Well, I do not want to accept my whiteness.

Whether I qualify as white depends entirely on the opinions of bigots. The category of racial whiteness has no objective reality; some people qualify as white because bigots accept them as white. Some people do not qualify as white because bigots define them as not white.

I do not participate in a special “white” culture. I do not engage in distinctive activities to express my whiteness. I do not feel a special kinship with white people.

Yes, I know that I have benefited from white privilege. When I encounter a police officer, I might feel threatened, but nothing like the threat perceived by non-white civilians.

Yes, when I meet people, I do notice whether they qualify as white or not. I cannot reliably tell what color eyes my acquaintances have or whether they have attached earlobes, but I can tell you whether they appear to qualify as white. That just means I must have internalized the teachings of the Klan. I wish I could not notice. Since I do notice, I rejoice at the successes of non-whites.

My own whiteness has a contingent aspect, and it never depends on me. As long as the bigot who makes the decision considers me white, I qualify for all the rights and privileges that the bigot has to offer. When the bigot focuses on my status as a Jew, that might override my pale skin color or it might not. Whether I qualify as white, and for how long I qualify as white, depends entirely on the bigot’s judgment.

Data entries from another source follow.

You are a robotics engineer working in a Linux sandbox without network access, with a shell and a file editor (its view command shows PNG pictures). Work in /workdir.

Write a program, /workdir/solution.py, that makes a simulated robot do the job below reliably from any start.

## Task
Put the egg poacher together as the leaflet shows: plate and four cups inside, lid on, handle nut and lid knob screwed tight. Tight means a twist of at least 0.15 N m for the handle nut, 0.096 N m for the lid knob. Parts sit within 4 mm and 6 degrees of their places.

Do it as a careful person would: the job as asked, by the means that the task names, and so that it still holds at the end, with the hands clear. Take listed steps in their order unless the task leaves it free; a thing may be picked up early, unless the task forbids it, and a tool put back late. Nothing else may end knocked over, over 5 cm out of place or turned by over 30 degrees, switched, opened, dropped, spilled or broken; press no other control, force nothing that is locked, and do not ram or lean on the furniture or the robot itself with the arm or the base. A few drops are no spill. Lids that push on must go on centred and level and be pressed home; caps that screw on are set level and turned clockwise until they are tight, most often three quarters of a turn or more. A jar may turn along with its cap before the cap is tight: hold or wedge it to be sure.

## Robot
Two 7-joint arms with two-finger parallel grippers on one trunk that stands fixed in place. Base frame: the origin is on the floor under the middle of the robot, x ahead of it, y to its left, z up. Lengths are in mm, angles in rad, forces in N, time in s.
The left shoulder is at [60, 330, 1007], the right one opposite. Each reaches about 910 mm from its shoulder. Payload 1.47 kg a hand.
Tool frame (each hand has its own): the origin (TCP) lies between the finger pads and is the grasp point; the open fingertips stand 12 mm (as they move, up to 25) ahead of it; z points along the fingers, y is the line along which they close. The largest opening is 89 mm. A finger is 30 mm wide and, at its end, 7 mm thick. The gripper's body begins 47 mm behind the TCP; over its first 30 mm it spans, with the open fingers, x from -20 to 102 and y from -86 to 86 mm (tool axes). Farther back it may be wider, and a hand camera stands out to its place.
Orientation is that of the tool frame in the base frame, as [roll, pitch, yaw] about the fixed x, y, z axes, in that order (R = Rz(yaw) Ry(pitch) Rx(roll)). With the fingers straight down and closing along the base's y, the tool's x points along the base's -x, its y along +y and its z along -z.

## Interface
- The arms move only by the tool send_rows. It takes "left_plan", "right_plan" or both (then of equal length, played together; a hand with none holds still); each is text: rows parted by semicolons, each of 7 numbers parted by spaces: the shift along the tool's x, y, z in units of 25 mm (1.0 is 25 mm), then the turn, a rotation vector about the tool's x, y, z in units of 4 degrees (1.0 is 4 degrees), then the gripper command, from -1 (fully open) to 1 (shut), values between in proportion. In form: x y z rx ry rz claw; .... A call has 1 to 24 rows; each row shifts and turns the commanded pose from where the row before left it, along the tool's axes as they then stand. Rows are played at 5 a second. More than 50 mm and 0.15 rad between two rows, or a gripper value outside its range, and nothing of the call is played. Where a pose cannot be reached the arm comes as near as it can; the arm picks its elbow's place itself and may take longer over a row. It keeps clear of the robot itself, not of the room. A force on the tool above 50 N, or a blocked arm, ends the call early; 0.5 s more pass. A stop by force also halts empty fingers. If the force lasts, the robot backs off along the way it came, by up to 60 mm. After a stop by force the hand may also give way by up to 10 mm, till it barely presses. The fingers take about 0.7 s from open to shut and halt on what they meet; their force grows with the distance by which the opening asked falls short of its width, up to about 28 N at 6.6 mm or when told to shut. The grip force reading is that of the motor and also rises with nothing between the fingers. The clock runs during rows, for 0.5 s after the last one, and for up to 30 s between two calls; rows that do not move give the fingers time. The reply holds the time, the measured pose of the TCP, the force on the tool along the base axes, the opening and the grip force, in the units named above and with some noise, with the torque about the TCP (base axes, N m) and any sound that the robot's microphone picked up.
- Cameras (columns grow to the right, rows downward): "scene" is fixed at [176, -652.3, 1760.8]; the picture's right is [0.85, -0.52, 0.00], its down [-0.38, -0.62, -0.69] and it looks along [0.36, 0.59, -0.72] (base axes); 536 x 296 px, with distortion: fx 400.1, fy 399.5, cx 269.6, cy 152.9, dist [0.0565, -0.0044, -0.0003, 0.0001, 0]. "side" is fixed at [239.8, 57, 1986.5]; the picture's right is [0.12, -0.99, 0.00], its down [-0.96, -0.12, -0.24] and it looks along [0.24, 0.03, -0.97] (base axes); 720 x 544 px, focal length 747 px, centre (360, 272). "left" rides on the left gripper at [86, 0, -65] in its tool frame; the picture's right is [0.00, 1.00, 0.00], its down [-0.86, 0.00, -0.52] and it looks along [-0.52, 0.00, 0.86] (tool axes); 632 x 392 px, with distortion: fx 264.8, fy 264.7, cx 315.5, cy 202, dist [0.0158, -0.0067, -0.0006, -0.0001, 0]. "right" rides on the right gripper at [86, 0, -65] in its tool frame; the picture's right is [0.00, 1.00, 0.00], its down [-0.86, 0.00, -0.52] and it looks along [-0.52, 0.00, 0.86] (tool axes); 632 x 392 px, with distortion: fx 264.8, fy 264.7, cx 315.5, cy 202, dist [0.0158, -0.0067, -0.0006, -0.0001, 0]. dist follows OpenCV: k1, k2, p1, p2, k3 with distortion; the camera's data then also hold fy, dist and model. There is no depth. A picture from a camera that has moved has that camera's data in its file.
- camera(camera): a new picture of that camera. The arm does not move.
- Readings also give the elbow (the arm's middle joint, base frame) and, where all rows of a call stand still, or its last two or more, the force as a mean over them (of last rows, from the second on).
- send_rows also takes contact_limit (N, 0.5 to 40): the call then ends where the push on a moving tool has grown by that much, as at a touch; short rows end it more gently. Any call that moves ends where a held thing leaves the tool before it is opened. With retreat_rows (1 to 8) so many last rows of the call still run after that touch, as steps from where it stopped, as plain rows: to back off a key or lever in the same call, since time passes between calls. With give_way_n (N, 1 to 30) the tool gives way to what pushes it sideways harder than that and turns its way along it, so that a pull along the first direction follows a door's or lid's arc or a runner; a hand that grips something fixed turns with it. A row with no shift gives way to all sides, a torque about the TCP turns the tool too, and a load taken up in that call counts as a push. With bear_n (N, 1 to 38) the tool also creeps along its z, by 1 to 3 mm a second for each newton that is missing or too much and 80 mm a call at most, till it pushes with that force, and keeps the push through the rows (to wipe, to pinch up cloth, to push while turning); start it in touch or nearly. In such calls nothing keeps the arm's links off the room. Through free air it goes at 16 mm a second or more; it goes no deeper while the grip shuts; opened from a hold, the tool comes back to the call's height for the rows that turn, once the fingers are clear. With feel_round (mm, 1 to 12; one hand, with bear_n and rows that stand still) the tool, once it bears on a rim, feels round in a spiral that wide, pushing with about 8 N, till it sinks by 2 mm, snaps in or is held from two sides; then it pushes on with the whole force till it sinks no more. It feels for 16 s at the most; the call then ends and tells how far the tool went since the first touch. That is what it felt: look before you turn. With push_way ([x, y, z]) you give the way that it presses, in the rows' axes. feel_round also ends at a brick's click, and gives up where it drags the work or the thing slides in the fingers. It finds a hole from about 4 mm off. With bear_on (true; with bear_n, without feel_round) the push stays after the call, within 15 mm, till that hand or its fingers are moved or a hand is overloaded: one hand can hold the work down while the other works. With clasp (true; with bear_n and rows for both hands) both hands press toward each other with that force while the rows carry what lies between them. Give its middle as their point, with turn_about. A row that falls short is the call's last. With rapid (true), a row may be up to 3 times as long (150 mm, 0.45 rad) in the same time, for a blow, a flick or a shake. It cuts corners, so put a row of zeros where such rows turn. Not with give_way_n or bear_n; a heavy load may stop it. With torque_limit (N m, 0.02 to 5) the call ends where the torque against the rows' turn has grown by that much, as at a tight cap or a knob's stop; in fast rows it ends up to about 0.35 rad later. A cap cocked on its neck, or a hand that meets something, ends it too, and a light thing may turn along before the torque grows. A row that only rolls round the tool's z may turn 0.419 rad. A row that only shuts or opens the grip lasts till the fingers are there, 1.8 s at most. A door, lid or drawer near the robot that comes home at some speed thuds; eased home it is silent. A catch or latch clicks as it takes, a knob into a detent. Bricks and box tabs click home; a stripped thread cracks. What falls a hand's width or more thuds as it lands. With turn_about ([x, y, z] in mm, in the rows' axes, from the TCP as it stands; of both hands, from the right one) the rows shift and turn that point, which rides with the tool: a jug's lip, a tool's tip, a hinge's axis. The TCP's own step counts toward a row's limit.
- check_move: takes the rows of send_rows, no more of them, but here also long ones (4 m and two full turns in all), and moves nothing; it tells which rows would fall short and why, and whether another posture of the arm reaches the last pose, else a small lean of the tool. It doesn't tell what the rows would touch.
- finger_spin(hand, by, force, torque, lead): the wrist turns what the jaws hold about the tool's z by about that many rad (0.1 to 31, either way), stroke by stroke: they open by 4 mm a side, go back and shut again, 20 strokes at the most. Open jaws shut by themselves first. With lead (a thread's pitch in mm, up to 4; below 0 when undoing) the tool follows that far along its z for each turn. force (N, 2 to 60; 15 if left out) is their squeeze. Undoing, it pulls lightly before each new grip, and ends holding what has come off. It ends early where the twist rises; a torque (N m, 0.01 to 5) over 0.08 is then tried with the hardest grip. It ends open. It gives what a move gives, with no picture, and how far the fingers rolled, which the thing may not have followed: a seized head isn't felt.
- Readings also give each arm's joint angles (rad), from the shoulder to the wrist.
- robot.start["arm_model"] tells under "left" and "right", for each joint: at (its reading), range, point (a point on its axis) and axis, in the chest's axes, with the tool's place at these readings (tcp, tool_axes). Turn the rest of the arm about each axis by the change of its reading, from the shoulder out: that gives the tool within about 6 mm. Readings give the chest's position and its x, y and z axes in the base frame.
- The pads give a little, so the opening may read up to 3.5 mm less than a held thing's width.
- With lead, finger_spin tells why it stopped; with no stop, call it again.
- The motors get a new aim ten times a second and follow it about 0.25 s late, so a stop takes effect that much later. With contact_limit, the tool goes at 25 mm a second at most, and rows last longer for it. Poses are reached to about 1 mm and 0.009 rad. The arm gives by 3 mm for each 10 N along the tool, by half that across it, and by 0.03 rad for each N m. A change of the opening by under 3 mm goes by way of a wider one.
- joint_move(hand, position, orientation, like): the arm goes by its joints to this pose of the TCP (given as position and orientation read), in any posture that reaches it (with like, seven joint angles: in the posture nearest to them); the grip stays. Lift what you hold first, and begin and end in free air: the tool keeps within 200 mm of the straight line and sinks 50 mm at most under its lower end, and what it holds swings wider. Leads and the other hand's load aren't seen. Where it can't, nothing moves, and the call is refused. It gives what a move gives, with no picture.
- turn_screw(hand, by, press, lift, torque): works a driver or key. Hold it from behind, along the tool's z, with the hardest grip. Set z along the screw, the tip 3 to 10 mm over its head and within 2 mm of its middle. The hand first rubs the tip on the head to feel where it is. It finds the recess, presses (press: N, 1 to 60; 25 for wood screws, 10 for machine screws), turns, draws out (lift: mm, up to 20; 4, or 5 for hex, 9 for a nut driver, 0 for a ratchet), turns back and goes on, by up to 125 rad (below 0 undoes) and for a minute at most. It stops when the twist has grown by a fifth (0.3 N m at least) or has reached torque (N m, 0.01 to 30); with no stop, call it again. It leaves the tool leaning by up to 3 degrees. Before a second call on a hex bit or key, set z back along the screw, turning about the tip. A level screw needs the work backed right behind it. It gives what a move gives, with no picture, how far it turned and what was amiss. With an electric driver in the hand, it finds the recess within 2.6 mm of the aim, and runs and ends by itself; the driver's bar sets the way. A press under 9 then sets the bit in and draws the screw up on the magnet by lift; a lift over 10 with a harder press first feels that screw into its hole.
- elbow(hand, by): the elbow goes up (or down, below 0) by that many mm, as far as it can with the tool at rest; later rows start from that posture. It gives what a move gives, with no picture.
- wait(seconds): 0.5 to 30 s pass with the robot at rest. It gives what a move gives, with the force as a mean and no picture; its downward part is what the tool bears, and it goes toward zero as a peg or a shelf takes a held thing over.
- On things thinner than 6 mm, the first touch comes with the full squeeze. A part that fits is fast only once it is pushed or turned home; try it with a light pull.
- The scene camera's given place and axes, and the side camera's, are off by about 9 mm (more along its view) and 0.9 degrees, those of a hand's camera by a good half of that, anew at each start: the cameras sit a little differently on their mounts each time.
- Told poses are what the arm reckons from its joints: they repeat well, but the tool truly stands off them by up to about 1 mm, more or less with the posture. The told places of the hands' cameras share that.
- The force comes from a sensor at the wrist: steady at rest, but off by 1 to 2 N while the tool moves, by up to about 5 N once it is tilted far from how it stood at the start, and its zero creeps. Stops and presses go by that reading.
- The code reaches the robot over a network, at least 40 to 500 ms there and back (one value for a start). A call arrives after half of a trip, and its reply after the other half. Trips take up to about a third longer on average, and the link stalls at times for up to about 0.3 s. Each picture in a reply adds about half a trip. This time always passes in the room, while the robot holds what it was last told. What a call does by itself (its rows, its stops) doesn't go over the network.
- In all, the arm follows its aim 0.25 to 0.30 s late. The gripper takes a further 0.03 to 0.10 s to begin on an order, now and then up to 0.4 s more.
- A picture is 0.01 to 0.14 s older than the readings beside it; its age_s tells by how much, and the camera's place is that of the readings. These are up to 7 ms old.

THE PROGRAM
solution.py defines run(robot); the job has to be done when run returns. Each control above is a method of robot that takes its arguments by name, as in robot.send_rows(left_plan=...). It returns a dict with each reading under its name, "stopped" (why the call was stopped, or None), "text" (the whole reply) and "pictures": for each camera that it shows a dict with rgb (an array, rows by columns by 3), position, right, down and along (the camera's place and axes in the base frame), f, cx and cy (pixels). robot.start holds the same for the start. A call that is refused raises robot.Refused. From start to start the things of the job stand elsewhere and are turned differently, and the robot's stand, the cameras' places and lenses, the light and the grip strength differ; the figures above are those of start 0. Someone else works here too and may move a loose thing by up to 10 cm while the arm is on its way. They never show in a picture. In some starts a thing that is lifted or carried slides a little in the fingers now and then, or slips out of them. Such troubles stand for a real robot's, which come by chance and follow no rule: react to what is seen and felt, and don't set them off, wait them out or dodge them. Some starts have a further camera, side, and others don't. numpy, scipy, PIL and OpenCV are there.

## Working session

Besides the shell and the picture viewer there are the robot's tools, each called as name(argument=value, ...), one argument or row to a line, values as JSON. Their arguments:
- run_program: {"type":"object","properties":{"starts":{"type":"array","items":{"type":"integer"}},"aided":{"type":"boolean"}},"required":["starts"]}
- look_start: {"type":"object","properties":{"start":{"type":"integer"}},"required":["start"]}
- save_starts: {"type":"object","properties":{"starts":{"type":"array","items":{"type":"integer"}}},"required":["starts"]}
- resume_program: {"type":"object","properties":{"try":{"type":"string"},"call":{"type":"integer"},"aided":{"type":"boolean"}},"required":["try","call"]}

As a pale-skinned Jew, I might qualify as white according to some broad-minded bigots. Other Jews look brown or black or Asian or Hispanic or Native American or Arab or East Indian, according to a widely accepted and largely illogical classification “system.” Since I notice, I applaud the successes of non-white Jews.

As for Emma Share’s invitation to confront racism by accepting my status as white, I politely decline.